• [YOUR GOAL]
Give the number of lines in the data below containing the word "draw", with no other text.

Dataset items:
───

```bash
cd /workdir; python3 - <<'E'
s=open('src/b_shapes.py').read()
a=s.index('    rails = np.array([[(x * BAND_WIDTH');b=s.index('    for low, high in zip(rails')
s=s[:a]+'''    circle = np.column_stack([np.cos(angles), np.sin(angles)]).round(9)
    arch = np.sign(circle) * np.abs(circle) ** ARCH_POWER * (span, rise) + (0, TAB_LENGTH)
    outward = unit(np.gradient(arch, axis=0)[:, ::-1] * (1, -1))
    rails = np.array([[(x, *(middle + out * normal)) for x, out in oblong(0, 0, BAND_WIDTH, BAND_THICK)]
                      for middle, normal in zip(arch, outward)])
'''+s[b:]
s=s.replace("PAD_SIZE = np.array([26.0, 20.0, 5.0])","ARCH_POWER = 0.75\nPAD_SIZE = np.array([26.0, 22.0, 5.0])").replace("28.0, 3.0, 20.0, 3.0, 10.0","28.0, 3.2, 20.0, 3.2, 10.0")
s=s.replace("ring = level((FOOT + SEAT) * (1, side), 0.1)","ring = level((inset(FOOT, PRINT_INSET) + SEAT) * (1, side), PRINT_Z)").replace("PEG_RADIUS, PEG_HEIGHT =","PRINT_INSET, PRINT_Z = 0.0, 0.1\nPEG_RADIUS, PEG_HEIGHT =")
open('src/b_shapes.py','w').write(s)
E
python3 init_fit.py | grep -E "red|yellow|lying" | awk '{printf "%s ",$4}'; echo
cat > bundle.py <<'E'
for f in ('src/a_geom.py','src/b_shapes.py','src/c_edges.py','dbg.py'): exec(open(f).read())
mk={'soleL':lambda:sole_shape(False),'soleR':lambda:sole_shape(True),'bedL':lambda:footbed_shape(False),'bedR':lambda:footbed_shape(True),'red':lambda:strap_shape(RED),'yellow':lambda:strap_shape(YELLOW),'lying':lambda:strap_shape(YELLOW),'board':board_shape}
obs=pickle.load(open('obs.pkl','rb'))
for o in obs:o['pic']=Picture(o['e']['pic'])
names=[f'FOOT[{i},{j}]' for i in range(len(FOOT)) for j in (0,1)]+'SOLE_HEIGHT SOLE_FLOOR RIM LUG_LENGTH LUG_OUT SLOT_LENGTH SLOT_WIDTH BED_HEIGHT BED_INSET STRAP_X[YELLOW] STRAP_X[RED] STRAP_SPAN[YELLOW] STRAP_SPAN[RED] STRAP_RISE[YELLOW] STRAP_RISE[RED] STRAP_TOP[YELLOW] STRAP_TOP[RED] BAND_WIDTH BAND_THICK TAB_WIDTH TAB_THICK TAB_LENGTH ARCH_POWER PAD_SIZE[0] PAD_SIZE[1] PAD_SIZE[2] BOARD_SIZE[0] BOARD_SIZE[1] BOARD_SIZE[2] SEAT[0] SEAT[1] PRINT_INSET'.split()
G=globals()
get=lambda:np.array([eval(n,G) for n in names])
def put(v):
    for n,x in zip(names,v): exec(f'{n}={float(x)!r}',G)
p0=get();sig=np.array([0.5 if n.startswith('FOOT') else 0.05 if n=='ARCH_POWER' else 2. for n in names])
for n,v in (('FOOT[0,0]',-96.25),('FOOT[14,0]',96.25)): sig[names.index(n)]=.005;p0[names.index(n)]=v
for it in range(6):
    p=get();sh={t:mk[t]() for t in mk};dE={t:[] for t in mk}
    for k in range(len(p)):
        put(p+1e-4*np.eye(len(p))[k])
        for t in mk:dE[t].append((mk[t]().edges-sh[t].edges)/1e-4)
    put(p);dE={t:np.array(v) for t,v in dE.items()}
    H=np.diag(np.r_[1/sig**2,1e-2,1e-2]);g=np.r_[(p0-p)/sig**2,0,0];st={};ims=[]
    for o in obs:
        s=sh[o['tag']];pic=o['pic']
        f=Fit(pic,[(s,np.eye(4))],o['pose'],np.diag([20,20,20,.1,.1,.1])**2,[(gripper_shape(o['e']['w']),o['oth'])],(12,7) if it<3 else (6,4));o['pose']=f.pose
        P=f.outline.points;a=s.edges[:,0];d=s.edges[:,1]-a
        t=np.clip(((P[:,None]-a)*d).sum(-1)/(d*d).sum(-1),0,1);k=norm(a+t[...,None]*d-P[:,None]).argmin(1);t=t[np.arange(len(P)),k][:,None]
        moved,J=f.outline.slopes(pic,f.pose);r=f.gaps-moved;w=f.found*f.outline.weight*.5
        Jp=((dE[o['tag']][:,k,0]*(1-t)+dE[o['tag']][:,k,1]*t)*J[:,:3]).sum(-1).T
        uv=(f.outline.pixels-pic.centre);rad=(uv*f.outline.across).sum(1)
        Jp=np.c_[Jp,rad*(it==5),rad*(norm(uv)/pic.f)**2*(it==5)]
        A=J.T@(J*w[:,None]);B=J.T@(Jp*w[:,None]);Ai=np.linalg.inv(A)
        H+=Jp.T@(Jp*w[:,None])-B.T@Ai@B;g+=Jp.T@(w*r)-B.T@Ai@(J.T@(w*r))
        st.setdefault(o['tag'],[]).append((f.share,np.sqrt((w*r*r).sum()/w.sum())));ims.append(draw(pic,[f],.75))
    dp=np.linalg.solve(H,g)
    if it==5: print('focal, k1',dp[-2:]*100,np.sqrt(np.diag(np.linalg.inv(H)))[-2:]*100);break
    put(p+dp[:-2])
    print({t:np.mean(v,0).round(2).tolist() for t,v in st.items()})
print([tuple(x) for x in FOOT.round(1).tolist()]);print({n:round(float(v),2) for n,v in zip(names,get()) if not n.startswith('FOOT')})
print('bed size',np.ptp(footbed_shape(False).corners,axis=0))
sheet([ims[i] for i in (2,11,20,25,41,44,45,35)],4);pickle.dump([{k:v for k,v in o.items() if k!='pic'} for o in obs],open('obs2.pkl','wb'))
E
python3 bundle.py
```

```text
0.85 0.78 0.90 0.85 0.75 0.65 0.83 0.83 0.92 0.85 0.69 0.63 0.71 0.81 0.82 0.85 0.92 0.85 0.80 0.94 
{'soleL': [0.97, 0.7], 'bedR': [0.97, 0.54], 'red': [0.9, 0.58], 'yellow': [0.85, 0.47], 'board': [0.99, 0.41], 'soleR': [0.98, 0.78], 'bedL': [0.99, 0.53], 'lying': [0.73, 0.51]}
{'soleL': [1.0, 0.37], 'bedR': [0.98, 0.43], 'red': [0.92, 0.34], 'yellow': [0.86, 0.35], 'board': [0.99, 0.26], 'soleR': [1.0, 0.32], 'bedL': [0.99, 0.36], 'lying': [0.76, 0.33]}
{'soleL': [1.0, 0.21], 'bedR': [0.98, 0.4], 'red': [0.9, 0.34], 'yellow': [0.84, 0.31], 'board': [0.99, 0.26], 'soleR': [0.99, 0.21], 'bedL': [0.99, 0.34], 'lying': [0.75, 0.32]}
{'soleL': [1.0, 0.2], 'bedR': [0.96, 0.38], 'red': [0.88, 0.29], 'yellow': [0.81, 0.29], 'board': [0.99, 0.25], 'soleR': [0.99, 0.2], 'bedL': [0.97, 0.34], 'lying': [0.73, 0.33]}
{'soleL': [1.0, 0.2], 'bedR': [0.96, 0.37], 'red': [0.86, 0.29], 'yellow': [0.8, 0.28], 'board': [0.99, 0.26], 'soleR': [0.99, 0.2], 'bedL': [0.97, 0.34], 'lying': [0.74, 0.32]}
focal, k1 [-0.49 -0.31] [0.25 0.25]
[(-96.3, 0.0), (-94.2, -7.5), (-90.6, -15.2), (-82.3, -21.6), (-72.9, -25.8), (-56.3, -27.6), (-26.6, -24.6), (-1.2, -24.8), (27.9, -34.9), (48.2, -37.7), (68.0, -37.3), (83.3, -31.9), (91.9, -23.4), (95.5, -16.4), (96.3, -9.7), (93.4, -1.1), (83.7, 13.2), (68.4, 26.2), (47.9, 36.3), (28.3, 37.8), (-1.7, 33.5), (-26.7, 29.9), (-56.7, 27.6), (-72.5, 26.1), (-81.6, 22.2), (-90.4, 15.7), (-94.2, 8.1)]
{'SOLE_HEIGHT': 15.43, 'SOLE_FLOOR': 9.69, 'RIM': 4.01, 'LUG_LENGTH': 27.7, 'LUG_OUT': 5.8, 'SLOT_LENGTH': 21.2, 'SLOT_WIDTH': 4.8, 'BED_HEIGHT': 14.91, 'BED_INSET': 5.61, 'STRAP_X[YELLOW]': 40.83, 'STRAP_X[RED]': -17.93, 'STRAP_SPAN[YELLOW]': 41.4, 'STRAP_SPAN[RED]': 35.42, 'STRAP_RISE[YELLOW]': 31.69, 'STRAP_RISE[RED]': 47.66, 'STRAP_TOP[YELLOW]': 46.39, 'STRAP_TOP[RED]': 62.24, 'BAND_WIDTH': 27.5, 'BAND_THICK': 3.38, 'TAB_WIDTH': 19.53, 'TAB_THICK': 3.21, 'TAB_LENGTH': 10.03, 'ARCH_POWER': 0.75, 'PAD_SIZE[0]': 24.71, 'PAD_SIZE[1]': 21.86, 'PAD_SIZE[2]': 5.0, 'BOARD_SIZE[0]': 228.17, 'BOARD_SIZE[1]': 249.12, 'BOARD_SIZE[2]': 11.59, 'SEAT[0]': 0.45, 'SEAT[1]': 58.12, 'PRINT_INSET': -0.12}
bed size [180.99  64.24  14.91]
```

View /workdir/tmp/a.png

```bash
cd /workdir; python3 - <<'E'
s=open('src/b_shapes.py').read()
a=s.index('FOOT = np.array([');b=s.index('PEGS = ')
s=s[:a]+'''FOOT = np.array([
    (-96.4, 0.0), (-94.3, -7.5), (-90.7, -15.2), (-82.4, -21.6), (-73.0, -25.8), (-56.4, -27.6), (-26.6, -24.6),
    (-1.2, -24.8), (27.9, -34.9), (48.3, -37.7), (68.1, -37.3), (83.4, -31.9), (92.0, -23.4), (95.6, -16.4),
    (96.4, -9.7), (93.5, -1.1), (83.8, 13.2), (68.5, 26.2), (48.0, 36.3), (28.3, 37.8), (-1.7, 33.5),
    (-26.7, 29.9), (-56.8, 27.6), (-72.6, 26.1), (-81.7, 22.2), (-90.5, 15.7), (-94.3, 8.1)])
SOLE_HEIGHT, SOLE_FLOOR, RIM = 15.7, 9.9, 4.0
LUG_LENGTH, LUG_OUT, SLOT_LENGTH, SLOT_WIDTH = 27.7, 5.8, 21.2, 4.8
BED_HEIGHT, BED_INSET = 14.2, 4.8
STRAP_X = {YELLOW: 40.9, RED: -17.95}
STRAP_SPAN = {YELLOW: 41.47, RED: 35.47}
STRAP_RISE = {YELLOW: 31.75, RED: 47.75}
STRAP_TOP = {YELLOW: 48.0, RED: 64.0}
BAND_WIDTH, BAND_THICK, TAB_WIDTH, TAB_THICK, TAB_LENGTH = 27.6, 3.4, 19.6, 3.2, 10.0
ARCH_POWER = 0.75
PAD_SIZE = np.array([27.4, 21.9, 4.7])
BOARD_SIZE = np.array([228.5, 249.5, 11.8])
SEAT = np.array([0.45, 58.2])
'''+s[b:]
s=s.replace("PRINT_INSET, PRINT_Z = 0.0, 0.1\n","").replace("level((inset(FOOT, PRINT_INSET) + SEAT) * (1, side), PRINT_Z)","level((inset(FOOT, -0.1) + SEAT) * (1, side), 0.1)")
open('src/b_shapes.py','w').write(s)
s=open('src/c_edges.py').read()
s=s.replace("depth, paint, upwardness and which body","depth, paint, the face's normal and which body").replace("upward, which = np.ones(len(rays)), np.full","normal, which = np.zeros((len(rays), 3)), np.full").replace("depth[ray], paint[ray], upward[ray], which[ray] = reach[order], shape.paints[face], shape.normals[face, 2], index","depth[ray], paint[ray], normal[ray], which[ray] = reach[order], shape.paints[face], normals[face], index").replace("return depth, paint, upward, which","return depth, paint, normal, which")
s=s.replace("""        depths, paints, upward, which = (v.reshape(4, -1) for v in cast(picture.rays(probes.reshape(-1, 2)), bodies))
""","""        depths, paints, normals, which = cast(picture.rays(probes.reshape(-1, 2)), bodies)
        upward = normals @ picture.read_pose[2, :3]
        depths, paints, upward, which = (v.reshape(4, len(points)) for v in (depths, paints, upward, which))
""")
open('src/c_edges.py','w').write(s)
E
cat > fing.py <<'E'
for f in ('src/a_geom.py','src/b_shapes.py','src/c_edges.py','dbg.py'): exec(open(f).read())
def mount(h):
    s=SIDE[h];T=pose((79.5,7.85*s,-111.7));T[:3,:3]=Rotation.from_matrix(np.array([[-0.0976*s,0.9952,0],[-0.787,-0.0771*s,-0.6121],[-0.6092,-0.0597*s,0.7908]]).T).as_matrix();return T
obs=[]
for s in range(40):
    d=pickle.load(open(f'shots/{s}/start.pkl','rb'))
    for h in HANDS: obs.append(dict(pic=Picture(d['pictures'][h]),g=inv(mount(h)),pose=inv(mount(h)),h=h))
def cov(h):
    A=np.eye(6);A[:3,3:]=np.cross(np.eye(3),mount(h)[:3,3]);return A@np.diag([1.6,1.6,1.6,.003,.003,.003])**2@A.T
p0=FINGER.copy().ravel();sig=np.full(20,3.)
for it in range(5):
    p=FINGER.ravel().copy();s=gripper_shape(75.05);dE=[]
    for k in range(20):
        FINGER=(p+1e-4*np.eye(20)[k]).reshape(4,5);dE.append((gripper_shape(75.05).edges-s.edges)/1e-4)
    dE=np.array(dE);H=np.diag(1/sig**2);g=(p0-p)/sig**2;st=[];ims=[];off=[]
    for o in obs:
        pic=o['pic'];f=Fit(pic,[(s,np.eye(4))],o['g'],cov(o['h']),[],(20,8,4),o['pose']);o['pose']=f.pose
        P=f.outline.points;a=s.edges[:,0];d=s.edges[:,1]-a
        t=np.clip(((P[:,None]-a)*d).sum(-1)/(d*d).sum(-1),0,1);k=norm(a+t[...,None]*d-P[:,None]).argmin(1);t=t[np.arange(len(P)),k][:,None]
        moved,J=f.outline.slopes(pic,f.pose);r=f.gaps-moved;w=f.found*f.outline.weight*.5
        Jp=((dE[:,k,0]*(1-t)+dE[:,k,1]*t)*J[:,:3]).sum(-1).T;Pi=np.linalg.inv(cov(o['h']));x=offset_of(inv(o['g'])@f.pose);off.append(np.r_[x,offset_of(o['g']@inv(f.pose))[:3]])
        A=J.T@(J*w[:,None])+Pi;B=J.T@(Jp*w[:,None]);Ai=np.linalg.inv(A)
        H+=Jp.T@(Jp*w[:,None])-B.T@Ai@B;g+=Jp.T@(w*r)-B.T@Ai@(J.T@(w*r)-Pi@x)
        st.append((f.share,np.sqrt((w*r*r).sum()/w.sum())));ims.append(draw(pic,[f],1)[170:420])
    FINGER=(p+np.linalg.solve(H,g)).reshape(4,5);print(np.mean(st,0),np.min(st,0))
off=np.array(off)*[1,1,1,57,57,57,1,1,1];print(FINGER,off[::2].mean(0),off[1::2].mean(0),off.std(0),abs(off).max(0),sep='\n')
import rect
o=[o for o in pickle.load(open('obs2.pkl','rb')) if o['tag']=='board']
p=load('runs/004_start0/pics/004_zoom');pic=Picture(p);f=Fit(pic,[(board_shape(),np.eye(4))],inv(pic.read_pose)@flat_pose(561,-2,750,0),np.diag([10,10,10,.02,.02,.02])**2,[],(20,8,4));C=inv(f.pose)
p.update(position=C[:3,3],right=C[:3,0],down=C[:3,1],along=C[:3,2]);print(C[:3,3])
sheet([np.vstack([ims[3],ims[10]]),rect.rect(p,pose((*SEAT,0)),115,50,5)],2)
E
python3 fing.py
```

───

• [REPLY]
2